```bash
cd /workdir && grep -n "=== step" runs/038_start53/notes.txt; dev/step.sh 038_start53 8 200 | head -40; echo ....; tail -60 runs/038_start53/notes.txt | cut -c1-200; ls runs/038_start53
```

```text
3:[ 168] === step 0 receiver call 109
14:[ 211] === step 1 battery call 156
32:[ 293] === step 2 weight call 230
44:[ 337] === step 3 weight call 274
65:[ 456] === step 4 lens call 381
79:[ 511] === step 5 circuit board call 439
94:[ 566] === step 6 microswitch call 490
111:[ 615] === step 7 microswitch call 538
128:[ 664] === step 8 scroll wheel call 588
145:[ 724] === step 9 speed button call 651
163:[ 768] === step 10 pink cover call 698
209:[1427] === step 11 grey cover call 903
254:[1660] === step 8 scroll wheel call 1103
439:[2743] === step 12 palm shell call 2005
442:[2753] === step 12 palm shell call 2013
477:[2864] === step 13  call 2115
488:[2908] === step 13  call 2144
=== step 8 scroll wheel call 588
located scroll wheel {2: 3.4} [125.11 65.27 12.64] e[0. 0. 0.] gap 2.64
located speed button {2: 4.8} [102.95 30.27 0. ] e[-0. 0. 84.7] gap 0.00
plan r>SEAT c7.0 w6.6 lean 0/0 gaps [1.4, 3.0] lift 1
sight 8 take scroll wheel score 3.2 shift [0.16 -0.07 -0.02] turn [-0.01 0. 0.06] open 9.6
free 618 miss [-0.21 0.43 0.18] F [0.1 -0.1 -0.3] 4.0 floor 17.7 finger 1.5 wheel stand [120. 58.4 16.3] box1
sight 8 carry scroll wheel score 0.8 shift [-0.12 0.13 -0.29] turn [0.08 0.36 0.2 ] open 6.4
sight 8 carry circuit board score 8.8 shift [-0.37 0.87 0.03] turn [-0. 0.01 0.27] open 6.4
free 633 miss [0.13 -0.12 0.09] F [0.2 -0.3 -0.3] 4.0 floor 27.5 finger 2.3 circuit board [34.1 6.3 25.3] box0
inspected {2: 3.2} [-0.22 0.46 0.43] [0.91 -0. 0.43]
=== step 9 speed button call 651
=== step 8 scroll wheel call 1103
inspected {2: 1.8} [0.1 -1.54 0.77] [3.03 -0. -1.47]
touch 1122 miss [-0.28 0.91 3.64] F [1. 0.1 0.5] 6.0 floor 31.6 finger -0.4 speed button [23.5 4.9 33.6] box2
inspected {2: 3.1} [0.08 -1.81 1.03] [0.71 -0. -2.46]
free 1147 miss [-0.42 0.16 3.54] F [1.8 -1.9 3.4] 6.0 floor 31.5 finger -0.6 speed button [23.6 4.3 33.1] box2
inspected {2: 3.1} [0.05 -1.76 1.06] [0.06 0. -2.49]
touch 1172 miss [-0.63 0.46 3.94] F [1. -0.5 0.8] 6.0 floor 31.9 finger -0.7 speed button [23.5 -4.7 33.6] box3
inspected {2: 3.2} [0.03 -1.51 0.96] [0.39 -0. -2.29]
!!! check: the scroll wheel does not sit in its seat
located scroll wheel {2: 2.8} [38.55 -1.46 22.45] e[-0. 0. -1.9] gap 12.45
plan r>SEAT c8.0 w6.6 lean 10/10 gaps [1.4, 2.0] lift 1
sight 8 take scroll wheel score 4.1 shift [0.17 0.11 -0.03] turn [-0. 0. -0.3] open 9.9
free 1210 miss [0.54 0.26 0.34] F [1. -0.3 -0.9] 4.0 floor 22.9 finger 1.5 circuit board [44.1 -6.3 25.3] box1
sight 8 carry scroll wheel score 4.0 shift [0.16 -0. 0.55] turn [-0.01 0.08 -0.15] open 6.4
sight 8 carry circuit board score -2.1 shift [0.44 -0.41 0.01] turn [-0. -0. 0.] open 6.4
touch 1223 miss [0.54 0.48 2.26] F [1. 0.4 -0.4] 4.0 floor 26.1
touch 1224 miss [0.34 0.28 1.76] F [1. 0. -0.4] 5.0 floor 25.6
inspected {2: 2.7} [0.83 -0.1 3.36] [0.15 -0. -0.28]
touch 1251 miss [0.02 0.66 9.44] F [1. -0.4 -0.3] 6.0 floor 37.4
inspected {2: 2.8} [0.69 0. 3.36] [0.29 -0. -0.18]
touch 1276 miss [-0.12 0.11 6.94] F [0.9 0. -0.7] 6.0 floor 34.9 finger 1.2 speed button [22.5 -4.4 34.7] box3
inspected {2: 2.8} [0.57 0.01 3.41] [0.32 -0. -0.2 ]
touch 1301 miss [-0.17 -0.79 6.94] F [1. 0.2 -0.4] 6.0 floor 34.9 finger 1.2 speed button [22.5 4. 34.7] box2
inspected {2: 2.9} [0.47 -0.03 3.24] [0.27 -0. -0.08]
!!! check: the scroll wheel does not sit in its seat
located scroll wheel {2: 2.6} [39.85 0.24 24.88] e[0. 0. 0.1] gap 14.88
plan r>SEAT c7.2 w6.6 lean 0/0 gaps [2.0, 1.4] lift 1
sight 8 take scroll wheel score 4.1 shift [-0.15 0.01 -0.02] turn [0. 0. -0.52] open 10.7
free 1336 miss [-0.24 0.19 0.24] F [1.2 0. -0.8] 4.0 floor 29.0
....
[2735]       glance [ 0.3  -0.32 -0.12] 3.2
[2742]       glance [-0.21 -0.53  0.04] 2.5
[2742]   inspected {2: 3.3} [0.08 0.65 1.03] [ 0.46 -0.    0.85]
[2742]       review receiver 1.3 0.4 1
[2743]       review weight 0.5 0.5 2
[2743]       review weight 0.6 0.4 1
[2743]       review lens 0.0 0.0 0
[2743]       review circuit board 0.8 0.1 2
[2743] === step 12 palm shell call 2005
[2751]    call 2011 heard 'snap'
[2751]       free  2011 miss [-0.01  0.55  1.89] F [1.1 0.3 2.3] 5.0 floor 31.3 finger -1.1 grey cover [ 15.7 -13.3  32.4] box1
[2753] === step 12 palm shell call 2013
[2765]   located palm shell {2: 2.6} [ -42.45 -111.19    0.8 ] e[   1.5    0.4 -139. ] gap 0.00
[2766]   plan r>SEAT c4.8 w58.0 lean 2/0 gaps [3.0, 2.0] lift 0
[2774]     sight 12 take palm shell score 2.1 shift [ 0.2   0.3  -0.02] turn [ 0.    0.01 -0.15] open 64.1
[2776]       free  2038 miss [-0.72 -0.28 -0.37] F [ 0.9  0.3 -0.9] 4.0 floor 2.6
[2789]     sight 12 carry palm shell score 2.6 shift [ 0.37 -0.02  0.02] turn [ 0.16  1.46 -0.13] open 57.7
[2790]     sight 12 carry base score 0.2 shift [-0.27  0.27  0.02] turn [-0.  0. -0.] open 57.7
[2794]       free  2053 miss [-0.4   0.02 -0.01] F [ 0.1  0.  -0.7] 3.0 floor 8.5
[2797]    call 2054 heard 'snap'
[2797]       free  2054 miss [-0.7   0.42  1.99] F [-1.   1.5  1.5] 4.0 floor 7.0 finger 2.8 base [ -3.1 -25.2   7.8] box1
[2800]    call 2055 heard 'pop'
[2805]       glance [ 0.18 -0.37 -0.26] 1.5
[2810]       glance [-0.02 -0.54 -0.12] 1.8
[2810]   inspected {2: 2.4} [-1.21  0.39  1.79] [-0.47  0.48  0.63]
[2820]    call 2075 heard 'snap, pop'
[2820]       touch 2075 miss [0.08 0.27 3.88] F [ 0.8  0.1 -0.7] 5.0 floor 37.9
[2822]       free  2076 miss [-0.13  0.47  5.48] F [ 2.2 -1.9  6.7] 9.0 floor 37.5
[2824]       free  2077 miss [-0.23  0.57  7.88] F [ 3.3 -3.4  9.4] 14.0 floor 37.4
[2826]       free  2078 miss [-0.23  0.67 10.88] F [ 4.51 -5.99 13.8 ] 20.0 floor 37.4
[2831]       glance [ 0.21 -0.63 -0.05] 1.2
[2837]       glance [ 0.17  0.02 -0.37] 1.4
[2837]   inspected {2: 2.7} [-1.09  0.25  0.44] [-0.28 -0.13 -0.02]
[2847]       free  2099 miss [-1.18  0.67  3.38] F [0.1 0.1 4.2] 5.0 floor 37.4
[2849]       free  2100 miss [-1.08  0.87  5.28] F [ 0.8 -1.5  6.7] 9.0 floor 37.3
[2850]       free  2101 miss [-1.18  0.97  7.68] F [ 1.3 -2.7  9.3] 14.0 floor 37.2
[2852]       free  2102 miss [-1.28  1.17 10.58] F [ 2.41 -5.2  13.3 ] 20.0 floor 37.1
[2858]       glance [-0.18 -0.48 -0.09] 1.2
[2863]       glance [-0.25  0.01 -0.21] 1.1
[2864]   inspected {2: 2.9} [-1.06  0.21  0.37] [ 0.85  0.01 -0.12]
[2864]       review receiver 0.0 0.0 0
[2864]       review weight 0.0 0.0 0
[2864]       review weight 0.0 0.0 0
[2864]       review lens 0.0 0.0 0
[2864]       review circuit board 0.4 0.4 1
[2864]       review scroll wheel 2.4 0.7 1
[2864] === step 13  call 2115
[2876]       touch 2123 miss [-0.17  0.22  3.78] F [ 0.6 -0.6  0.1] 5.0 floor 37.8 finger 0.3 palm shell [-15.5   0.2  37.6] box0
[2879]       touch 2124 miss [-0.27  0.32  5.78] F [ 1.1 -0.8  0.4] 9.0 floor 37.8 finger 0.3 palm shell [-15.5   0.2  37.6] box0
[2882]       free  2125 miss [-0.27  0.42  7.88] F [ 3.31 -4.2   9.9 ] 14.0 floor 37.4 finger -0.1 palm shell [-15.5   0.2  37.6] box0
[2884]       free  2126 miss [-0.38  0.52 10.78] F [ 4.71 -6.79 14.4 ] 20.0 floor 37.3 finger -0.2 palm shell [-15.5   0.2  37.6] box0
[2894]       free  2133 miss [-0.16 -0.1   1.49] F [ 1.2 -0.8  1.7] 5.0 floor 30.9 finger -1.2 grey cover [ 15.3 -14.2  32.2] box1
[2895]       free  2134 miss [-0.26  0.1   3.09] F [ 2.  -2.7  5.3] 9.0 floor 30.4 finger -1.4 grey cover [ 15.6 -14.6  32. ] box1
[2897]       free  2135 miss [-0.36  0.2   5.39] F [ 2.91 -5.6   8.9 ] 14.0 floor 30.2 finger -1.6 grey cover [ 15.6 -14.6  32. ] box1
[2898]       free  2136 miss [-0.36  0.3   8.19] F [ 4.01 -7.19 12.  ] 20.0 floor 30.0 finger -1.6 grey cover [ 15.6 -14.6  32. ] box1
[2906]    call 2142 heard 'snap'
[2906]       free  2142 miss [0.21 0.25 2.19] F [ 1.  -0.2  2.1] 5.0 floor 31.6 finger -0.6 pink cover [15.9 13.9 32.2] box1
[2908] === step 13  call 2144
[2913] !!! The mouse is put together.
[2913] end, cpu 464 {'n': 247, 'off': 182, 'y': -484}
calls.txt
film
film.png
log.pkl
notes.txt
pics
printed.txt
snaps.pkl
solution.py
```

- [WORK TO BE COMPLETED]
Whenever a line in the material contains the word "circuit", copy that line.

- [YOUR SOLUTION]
79:[ 511] === step 5 circuit board call 439
sight 8 carry circuit board score 8.8 shift [-0.37 0.87 0.03] turn [-0. 0.01 0.27] open 6.4
free 633 miss [0.13 -0.12 0.09] F [0.2 -0.3 -0.3] 4.0 floor 27.5 finger 2.3 circuit board [34.1 6.3 25.3] box0
free 1210 miss [0.54 0.26 0.34] F [1. -0.3 -0.9] 4.0 floor 22.9 finger 1.5 circuit board [44.1 -6.3 25.3] box1
sight 8 carry circuit board score -2.1 shift [0.44 -0.41 0.01] turn [-0. -0. 0.] open 6.4
[2743]       review circuit board 0.8 0.1 2
[2864]       review circuit board 0.4 0.4 1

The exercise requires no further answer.